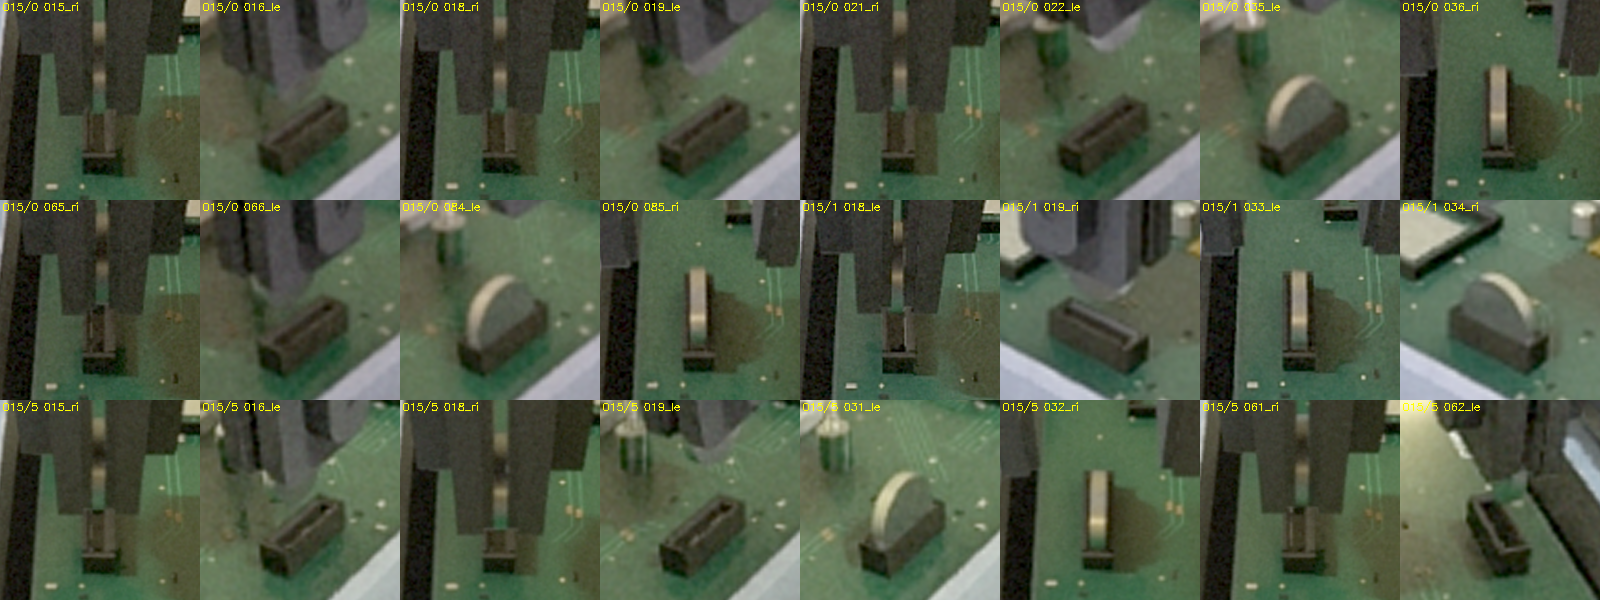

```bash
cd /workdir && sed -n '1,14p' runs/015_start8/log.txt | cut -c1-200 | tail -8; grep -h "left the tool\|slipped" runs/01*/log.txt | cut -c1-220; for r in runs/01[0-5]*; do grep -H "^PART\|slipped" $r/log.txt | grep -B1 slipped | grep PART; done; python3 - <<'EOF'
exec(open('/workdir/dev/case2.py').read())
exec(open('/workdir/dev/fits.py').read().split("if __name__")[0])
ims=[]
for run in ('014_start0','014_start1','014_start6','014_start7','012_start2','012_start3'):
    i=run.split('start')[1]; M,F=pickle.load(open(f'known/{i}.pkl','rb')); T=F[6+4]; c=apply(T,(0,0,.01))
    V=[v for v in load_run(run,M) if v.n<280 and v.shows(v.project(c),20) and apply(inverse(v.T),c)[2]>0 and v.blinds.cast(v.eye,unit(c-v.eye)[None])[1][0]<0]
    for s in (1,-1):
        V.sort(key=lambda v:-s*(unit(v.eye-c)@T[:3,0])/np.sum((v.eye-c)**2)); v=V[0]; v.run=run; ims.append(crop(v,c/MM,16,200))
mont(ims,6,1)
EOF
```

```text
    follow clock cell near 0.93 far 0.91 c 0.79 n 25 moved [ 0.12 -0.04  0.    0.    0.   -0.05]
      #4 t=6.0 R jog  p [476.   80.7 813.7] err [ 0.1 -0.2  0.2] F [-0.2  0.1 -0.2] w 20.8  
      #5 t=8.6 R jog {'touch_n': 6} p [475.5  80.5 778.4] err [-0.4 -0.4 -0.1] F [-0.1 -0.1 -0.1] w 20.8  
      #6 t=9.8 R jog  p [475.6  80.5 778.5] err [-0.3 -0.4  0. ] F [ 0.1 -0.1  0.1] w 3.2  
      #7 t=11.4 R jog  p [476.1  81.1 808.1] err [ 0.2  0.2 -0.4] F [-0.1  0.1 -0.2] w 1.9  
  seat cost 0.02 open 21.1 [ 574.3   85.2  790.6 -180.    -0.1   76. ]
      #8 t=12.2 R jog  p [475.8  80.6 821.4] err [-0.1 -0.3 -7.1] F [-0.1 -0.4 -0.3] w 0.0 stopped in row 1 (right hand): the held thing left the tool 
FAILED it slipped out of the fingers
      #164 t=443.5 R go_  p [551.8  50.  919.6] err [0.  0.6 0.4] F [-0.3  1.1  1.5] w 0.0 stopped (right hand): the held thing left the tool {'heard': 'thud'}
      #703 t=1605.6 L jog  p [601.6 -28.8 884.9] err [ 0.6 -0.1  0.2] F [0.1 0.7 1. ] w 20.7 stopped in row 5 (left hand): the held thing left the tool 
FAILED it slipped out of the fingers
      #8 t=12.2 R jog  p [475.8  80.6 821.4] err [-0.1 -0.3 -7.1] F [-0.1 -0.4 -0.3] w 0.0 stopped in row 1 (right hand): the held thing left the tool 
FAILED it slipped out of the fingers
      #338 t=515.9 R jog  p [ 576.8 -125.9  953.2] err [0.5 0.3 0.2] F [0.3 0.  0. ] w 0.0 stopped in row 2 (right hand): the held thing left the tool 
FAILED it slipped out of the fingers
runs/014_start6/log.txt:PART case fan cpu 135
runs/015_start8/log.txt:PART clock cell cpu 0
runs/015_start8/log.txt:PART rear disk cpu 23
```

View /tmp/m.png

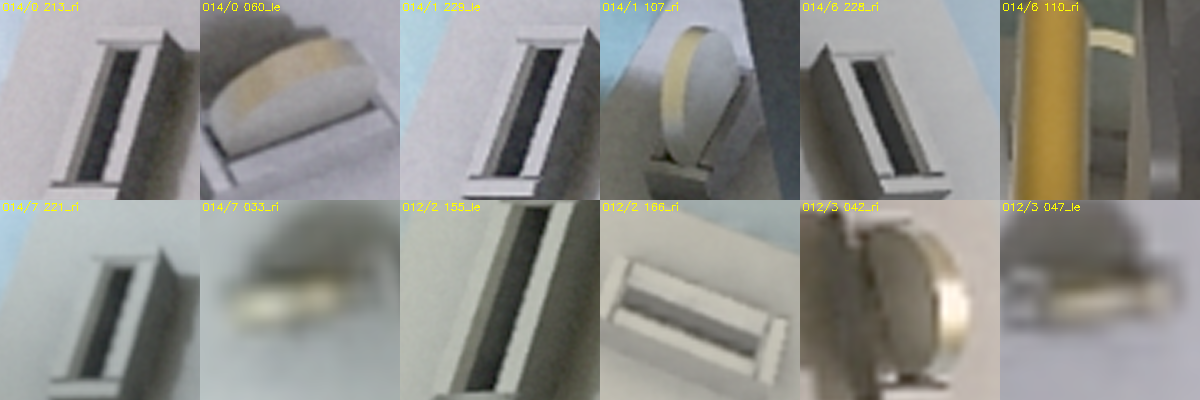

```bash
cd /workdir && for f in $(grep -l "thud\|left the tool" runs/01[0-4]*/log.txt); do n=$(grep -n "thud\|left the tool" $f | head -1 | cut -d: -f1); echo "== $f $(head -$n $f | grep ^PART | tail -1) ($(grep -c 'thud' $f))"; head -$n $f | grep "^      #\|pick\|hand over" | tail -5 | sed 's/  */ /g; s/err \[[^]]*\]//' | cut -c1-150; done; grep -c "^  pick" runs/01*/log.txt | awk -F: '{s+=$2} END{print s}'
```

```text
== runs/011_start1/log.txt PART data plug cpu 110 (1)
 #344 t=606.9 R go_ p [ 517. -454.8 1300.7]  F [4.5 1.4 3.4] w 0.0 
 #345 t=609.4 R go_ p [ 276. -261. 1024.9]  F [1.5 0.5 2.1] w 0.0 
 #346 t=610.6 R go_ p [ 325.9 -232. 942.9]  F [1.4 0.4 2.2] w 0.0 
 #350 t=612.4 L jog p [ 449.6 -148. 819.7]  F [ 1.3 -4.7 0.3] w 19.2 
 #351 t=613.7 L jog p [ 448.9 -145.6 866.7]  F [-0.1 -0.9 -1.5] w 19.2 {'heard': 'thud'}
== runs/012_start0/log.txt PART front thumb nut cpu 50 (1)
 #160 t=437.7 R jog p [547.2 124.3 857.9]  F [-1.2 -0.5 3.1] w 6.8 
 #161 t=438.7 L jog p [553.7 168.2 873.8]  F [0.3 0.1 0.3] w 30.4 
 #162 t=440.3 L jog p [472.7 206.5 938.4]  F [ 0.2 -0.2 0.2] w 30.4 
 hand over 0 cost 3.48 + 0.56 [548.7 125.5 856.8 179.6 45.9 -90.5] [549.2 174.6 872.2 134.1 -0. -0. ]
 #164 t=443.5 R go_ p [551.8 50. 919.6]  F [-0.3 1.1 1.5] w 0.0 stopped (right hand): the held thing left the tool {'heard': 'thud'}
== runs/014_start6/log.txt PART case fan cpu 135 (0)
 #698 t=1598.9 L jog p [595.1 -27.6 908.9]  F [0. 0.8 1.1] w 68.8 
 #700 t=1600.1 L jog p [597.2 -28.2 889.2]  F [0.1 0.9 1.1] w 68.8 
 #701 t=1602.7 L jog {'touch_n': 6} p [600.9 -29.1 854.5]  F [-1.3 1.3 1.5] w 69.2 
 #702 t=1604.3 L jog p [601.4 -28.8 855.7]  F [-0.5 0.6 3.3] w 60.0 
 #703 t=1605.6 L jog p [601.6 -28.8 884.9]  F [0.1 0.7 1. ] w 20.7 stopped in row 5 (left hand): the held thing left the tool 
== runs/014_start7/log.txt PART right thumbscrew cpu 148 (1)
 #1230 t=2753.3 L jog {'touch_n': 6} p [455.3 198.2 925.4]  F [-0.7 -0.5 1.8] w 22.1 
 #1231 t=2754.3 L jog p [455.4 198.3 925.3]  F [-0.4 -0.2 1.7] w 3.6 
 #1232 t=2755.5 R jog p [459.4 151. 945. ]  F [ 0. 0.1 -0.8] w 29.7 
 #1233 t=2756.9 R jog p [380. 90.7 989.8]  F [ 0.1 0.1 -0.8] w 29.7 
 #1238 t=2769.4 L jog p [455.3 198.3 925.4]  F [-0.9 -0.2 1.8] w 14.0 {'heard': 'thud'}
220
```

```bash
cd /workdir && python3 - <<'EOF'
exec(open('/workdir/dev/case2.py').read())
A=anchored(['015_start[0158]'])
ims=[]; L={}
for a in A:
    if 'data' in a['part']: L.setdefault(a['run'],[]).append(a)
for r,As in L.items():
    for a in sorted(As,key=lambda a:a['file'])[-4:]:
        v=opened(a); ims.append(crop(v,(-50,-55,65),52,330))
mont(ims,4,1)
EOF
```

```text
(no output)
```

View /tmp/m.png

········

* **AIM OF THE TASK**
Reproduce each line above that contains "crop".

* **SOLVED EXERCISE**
        V.sort(key=lambda v:-s*(unit(v.eye-c)@T[:3,0])/np.sum((v.eye-c)**2)); v=V[0]; v.run=run; ims.append(crop(v,c/MM,16,200))
        v=opened(a); ims.append(crop(v,(-50,-55,65),52,330))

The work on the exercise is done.